Era simpatico Angioletto, un’anima semplice con un modo di raccontare le cose che sembrava un attore di teatro dialettale, come quando rischiò di essere sodomizzato da un lama che voleva montare una pecora e lui per salvare la pecora si era trovato, cadendo bocconi, proprio alla pecorina a subire gli assalti dell’animale.  Ci faceva ridere fino alle lacrime, ma fu l’insistenza con la quale voleva far passare per vero un episodio che ci fece pensare fosse un po’ svitato. Era in Nepal con un amico, entrambi sdraiati su due lettini gemelli con un comodino in mezzo. Avevano fumato il famoso Nepalese blu quando all’improvviso tutt’e due in contemporanea, sentono di levitare. E levitano fino a quando non si toccano e cadono uno sull’altro nello spazio fra i due letti. Era troppo, cercavamo di spiegarlo come un fenomeno metafisico, ma lui insisteva. Aveva avvertito la leggerezza del volo. Ci lasciammo in allegria e per qualche giorno lo ricordammo, ridacchiando della sua ingenua ignoranza.
Arrivata a Jaipur e preso il possesso della camera, Elisabetta si elettrizzava, tirava fuori disegni e foto di tutto quello che le era piaciuto sfogliando giornali di moda. Pianificava la giornate e schizzava da un tagliatore di pietre a un orafo con la velocità di una trottola, io me la prendevo con un po’ più di calma. I suoi gioielli sono un misto fra India Moghul e Barocco Napoletano. Sontuosi ma ironici, necessitano di un bel temperamento per essere portati con nonchalance.
 Avevamo trovato al bazar una decina di sari antichi di broccato. Tessuti ormai rari, di seta con fili d’oro. Si decise di far confezionare delle shopping bags trapuntate per l’estate e, trovato il laboratorio, demmo subito istruzioni dettagliate e cartamodelli.

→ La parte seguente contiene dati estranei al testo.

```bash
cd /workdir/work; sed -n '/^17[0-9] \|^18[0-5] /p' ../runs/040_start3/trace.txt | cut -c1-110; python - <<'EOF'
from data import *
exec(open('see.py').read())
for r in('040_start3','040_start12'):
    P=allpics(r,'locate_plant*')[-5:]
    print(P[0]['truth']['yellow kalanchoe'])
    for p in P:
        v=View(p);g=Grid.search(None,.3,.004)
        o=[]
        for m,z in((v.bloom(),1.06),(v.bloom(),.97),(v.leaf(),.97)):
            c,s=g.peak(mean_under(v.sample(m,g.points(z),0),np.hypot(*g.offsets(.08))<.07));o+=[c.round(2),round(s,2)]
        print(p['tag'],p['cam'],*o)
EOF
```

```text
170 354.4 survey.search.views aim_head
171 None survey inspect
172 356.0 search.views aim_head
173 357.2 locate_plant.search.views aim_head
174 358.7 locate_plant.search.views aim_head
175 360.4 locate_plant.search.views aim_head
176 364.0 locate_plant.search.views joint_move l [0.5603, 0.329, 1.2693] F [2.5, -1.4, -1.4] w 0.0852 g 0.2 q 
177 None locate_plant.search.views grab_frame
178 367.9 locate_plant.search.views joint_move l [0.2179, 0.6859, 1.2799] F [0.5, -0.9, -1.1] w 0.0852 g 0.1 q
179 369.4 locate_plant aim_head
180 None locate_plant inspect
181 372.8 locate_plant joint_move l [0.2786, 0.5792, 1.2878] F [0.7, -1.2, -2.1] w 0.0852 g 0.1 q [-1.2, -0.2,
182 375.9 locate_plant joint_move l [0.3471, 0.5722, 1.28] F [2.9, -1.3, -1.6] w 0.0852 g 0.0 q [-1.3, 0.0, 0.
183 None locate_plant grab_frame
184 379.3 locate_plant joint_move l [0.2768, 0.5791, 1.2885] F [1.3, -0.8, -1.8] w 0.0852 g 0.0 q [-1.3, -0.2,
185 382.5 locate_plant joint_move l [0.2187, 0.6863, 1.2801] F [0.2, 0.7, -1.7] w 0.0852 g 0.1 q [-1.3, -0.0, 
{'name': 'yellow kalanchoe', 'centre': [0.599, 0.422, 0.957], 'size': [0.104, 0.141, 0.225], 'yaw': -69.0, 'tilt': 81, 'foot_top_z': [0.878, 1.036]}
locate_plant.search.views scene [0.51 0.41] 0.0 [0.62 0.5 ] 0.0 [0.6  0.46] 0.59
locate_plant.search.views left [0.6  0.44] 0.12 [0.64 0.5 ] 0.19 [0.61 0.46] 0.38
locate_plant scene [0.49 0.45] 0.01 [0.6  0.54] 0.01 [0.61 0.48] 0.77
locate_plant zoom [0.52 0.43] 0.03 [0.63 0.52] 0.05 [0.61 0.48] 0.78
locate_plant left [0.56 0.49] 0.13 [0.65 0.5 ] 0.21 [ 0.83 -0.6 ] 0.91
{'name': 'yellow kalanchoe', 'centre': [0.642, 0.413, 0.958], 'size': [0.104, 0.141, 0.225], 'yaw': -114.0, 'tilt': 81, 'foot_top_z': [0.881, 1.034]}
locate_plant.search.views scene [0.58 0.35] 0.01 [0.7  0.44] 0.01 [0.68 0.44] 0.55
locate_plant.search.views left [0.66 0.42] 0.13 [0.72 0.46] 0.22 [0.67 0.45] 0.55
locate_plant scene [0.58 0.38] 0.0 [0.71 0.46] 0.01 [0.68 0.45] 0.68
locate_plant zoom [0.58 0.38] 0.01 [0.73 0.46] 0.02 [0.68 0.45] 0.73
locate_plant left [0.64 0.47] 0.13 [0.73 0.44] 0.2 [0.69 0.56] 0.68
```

Così la mattina che avevamo l’appuntamento per controllare il campione della borsa, mentre facevamo colazione in giardino fra uccellini e scoiattoli, arriva Carlo  un amico che, come altri,  ritrovavamo nello stesso posto e nello stesso periodo dell’anno. Dopo i saluti di rito e i racconti di quei mesi nei quali non c’eravamo visti né sentiti, ci invita a salire in camera. Elisabetta capita l’antifona, si oppone con veemenza, con tutto quello che c’era da fare! Lui insiste io insisto, saliamo. Fumiamo un paio di canne ma dopo pochi tiri chiedo a Carlo di farmi stendere sul letto. Elisabetta idem. Ero in uno stato catatonico, non riuscivo al alzare neanche un braccio, la secchezza della bocca mi impediva di parlare e mille pensieri profondi mi giravano nel cervello. Sentivo il rumore del mio cuore nonostante il ronzio di sottofondo che mi frullava nelle orecchie. Ma non ero rilassata per via delle borse, mi stava salendo una paranoia da mancanza di senso del dovere. Con uno sforzo tremendo allungo il biglietto da visita del laboratorio a Carlo e gli chiedo di chiamare e posticipare l’appuntamento. Ero più tranquilla, mi volto verso la mia amica che era immobile, con gli occhi fissi al soffitto. Ad un certo punto non ero più pesante, anzi ero leggera, impalpabile, non mi sembrava di appoggiare sul materasso. Mamma mia, com’è possibile, doveva essere la mia immaginazione. Scaltramente metto una mano dietro la nuca per controllare se i capelli fossero perpendicolari al materasso. Lo erano. Mi riappoggio piano sul letto e torno in me. Era ora di pranzo, la faccenda era durata quattro ore che erano sembrati cinque minuti. Elisabetta era seccata per la mezza giornata persa e quando le feci un accenno a uno stato di leggerezza aerea, senza nemmeno nominare la parola levitazione che usavamo in maniera ironica parlando di Angioletto, lei mi fulminò con lo sguardo: ”Zitta, stai ZITTA!”.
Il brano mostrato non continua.